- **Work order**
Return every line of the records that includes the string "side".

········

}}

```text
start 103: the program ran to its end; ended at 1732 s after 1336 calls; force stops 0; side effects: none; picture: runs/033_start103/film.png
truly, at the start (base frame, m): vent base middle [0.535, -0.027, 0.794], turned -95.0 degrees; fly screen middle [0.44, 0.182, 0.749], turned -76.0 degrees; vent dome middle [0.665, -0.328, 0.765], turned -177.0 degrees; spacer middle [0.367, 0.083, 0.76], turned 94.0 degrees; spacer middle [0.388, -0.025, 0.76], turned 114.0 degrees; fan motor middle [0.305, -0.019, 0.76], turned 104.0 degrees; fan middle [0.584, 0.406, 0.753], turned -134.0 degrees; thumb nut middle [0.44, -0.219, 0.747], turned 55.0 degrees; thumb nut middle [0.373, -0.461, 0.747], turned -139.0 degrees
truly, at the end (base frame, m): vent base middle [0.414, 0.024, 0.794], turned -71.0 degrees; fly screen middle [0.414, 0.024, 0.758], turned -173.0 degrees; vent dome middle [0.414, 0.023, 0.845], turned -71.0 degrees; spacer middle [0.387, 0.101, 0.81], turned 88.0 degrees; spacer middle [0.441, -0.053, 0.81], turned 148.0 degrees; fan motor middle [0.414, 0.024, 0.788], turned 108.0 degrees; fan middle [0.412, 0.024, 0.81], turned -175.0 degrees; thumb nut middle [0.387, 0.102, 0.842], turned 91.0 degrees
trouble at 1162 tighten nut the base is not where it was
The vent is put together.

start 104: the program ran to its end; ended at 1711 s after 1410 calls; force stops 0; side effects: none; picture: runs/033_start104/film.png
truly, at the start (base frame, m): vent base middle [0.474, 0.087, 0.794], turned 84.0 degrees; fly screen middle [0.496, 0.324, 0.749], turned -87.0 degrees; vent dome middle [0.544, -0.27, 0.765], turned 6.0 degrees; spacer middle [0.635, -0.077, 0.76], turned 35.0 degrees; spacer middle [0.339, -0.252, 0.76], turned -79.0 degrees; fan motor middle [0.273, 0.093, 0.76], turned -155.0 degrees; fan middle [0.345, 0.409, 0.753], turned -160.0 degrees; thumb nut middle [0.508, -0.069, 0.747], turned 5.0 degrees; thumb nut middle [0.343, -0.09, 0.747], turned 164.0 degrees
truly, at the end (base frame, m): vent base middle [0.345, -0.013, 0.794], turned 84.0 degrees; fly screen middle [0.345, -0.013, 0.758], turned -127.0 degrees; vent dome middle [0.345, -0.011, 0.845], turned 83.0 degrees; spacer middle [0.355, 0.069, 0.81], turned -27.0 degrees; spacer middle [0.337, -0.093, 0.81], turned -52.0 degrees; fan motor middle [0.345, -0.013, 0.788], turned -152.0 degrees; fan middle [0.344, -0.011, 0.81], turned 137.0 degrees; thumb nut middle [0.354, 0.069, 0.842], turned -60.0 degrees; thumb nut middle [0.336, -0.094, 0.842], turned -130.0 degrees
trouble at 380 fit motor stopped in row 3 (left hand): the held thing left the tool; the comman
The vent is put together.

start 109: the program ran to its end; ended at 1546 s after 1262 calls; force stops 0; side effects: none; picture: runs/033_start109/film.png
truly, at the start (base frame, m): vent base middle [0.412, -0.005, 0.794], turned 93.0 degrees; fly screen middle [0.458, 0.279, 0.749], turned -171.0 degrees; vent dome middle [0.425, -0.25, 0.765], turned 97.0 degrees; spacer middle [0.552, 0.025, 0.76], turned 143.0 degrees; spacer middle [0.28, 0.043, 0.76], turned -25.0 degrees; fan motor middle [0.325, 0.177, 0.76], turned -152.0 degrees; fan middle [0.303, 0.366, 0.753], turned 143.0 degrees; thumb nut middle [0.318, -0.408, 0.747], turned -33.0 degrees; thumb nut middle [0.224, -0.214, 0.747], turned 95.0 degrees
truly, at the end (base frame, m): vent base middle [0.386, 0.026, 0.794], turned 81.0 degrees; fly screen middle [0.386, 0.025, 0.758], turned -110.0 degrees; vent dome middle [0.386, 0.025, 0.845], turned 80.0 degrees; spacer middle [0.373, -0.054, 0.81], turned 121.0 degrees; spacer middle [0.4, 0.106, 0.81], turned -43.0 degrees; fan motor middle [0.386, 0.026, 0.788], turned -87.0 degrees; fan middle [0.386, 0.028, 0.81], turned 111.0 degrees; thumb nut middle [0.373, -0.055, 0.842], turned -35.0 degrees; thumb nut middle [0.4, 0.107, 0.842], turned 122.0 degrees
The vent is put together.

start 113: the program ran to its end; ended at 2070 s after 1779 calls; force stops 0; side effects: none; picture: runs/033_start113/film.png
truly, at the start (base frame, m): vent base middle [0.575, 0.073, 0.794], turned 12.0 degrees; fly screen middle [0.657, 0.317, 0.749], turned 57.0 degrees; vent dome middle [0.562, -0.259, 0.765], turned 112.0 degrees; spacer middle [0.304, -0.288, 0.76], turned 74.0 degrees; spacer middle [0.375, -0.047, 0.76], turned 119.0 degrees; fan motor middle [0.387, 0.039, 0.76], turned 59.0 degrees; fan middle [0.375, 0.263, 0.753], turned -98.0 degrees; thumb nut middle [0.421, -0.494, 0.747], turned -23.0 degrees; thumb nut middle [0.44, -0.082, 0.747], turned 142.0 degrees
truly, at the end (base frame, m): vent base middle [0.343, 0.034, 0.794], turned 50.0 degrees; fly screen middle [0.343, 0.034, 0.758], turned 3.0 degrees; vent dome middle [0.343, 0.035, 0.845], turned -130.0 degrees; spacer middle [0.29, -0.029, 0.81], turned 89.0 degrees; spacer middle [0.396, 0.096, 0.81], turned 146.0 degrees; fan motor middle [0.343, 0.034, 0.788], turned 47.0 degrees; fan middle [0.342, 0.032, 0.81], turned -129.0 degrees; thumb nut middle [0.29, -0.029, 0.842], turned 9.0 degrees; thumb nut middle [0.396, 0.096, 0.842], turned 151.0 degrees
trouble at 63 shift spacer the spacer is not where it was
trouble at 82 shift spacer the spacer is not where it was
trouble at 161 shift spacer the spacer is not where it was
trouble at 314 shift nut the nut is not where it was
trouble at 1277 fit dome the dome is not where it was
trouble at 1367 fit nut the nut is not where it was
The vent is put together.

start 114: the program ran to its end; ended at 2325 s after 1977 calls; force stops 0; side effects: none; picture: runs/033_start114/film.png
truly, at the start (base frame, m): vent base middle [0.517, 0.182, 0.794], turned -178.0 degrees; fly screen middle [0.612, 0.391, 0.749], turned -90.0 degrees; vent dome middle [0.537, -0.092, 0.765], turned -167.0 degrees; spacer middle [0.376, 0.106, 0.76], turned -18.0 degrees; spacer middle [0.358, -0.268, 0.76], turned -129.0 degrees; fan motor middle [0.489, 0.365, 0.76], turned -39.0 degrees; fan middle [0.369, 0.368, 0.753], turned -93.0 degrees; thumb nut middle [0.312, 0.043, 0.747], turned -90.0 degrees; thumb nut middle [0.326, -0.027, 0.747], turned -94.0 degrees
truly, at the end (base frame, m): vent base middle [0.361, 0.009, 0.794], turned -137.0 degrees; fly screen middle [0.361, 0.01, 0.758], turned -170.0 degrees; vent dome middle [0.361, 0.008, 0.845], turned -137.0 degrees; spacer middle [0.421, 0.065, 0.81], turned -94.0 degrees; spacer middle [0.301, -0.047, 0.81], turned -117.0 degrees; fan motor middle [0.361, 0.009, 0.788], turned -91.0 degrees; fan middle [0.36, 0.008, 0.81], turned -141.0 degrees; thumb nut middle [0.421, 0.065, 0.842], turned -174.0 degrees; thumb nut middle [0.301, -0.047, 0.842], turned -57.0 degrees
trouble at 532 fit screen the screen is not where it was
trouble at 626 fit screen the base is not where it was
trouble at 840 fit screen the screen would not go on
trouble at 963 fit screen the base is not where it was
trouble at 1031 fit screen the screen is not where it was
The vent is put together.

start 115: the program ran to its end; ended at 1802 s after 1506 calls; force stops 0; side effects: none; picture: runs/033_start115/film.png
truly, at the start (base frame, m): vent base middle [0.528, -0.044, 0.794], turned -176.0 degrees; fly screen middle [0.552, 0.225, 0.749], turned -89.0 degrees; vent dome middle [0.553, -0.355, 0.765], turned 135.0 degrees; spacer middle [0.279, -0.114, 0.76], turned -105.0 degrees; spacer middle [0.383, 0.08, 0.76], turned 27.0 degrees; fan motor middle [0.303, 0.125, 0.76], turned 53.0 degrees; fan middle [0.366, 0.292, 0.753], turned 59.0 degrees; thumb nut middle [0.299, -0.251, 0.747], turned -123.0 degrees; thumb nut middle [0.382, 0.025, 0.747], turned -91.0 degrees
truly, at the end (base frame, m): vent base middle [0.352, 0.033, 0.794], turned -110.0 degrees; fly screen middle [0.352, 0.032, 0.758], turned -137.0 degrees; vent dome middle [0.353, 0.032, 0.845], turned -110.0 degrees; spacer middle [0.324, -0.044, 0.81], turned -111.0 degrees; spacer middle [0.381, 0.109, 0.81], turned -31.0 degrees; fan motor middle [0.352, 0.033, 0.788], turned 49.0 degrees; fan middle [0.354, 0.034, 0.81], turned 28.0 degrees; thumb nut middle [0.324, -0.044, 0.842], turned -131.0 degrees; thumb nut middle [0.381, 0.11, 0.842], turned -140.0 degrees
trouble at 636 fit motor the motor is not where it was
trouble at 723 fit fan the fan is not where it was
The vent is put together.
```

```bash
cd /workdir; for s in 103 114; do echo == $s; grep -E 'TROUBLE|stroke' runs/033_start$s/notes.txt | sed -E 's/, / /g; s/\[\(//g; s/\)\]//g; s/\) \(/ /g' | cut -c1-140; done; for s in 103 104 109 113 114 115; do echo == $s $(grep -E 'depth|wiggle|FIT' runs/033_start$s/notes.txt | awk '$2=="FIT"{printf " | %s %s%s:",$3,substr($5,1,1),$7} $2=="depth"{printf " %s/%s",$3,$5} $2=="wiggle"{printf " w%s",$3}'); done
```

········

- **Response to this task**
start 103: the program ran to its end; ended at 1732 s after 1336 calls; force stops 0; side effects: none; picture: runs/033_start103/film.png
start 104: the program ran to its end; ended at 1711 s after 1410 calls; force stops 0; side effects: none; picture: runs/033_start104/film.png
start 109: the program ran to its end; ended at 1546 s after 1262 calls; force stops 0; side effects: none; picture: runs/033_start109/film.png
start 113: the program ran to its end; ended at 2070 s after 1779 calls; force stops 0; side effects: none; picture: runs/033_start113/film.png
start 114: the program ran to its end; ended at 2325 s after 1977 calls; force stops 0; side effects: none; picture: runs/033_start114/film.png
start 115: the program ran to its end; ended at 1802 s after 1506 calls; force stops 0; side effects: none; picture: runs/033_start115/film.png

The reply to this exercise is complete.